France | France, Cour administrative d'appel, 2ème chambre, 09 février 2024, 22NT01628


Vu la procédure suivante :



Procédure contentieuse antérieure :



Mme C... B... a demandé au tribunal administratif de Nantes d'annuler la décision du 4 novembre 2019 par laquelle le ministre de l'intérieur a rejeté son recours préalable contre la décision du préfet de l'Isère du 5 octobre 2018 ajournant à deux ans sa demande de naturalisation et y a substitué une décision de rejet de sa demande.



Par un jugement n° 2001130 du 1er avril 2022, le tribunal administratif de Nantes a rejeté sa demande.



Procédure devant la cour :



Par une requête et un mémoire, enregistrés les 30 mai et 7 juin 2022,...

Vu la procédure suivante :

Procédure contentieuse antérieure :

Mme C... B... a demandé au tribunal administratif de Nantes d'annuler la décision du 4 novembre 2019 par laquelle le ministre de l'intérieur a rejeté son recours préalable contre la décision du préfet de l'Isère du 5 octobre 2018 ajournant à deux ans sa demande de naturalisation et y a substitué une décision de rejet de sa demande.

Par un jugement n° 2001130 du 1er avril 2022, le tribunal administratif de Nantes a rejeté sa demande.

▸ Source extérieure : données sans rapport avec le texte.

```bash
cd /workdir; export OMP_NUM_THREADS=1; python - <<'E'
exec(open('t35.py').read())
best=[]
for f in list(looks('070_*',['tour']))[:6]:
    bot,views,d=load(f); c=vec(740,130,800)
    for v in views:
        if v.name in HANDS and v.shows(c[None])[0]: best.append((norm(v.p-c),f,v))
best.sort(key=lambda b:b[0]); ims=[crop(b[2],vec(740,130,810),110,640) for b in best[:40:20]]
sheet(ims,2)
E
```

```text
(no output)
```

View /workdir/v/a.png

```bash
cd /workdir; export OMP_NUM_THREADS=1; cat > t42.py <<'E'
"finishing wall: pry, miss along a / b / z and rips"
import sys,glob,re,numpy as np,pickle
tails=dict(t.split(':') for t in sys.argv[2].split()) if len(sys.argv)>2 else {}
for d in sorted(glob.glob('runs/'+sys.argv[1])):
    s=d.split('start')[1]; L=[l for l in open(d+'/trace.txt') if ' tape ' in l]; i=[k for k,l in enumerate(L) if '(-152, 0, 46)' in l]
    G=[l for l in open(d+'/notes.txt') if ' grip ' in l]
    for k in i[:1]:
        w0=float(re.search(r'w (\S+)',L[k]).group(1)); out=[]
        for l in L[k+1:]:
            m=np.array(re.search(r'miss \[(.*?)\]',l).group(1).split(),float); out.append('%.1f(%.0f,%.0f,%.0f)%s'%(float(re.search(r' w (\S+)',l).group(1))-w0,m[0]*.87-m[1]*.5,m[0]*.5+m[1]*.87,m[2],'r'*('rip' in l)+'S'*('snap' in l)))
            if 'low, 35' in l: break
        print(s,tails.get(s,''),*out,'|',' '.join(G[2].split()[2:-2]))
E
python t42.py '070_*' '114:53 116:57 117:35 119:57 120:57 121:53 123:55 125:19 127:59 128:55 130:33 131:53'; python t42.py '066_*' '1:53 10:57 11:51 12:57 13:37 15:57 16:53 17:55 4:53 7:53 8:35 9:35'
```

Procédure devant la cour :

Par une requête et un mémoire, enregistrés les 30 mai et 7 juin 2022, Mme B..., représentée par Me Ollivier, demande à la cour :

1°) d'annuler ce jugement du 1er avril 2022 du tribunal administratif de Nantes ;

2°) d'annuler la décision du 4 novembre 2019 du ministre de l'intérieur ;

3°) d'enjoindre au ministre de l'intérieur de lui accorder la nationalité française ou, à défaut, de réexaminer sa demande, dans un délai de deux mois à compter de la notification de l'arrêt à intervenir, sous une astreinte de 100 euros par jour de retard ;

4°) de mettre à la charge de l'État le versement de la somme de 2 000 euros au titre de l'article L. 761-1 du code de justice administrative.

Elle soutient que :

- la décision contestée est insuffisamment motivée en droit comme en fait ;

- elle est entachée d'une erreur de fait ;

- elle est entachée d'une erreur manifeste d'appréciation.

Par un mémoire en défense, enregistrés le 17 août 2022, le ministre de l'intérieur et des outre-mer conclut au rejet de la requête.

Il soutient que les moyens soulevés par Mme B... ne sont pas fondés.

Vu les autres pièces du dossier.

Vu :

- le code civil ;

- le code de l'entrée et du séjour des étrangers et du droit d'asile ;

- le décret n°93-1362 du 30 décembre 1993 ;

- le code de justice administrative.

La présidente de la formation de jugement a dispensé le rapporteur public, sur sa proposition, de prononcer des conclusions à l'audience.

Les parties ont été régulièrement averties du jour de l'audience.

Le rapport de M. Dias a été entendu au cours de l'audience publique.

Considérant ce qui suit :

1. Par un jugement du 1er avril 2022, le tribunal administratif de Nantes a rejeté la demande de Mme B... tendant à l'annulation de la décision du 4 novembre 2019 par laquelle le ministre de l'intérieur a rejeté son recours préalable contre la décision du préfet de l'Isère du 5 octobre 2018 ajournant à deux ans sa demande de naturalisation et y a substitué une décision de rejet de sa demande. Mme B... relève appel de ce jugement.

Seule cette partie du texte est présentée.